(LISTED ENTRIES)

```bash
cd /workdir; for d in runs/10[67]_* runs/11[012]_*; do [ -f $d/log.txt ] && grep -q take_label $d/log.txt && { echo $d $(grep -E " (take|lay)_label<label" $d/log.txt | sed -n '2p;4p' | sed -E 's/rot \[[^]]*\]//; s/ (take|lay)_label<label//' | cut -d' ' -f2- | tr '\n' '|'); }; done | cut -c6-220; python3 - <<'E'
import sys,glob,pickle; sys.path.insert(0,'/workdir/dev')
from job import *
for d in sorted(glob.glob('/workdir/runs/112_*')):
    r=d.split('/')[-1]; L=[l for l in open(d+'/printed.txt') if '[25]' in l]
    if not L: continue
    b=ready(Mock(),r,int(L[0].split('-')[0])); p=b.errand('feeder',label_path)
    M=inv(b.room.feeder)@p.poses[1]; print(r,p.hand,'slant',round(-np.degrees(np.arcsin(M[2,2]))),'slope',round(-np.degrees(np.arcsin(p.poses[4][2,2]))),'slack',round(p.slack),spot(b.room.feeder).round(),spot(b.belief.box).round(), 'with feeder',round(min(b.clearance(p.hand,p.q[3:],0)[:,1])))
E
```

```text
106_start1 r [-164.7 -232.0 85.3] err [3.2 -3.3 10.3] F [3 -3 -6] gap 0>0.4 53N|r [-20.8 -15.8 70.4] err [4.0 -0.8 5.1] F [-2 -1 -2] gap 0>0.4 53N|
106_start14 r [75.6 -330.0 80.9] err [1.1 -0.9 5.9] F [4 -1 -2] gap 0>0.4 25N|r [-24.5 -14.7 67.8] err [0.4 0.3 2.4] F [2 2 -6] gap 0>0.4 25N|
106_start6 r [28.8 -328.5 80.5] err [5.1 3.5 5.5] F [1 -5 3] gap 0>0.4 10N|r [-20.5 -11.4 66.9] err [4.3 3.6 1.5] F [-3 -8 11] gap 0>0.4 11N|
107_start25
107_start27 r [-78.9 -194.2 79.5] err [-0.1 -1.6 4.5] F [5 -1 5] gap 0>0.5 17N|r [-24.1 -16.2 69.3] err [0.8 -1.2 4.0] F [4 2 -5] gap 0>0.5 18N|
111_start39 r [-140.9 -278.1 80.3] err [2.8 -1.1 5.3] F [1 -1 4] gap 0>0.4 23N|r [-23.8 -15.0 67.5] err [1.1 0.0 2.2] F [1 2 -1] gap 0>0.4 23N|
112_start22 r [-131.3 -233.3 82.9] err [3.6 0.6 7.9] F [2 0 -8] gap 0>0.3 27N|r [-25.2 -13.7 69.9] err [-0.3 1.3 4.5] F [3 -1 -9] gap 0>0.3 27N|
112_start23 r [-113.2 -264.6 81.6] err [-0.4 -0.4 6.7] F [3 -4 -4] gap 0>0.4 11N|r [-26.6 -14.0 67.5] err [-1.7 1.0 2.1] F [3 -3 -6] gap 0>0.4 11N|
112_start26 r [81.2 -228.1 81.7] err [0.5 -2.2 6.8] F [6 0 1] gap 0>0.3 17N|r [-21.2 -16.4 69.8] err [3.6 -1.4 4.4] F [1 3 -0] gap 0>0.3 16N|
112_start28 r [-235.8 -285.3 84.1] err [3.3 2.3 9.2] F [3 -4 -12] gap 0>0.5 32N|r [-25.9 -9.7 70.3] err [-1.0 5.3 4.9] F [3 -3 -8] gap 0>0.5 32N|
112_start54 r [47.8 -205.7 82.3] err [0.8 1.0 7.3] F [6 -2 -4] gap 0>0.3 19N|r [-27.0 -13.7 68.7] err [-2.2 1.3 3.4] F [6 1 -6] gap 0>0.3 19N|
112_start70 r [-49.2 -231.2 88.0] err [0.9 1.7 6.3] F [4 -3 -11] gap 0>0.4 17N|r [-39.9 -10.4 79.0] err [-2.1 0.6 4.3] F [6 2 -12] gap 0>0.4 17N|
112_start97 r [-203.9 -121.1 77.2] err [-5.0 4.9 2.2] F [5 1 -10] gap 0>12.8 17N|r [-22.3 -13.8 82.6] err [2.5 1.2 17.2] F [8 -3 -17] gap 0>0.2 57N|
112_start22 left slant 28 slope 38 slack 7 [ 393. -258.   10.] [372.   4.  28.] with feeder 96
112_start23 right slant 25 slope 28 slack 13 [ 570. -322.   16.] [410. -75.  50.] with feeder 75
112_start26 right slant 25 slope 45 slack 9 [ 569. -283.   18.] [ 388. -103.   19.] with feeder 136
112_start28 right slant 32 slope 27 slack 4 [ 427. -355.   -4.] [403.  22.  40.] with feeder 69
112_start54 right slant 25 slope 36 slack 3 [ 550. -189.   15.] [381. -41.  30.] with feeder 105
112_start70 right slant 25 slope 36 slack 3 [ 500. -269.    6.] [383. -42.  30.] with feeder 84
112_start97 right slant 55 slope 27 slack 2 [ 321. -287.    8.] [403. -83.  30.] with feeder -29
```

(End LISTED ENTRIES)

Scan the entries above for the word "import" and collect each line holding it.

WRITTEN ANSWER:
import sys,glob,pickle; sys.path.insert(0,'/workdir/dev')
from job import *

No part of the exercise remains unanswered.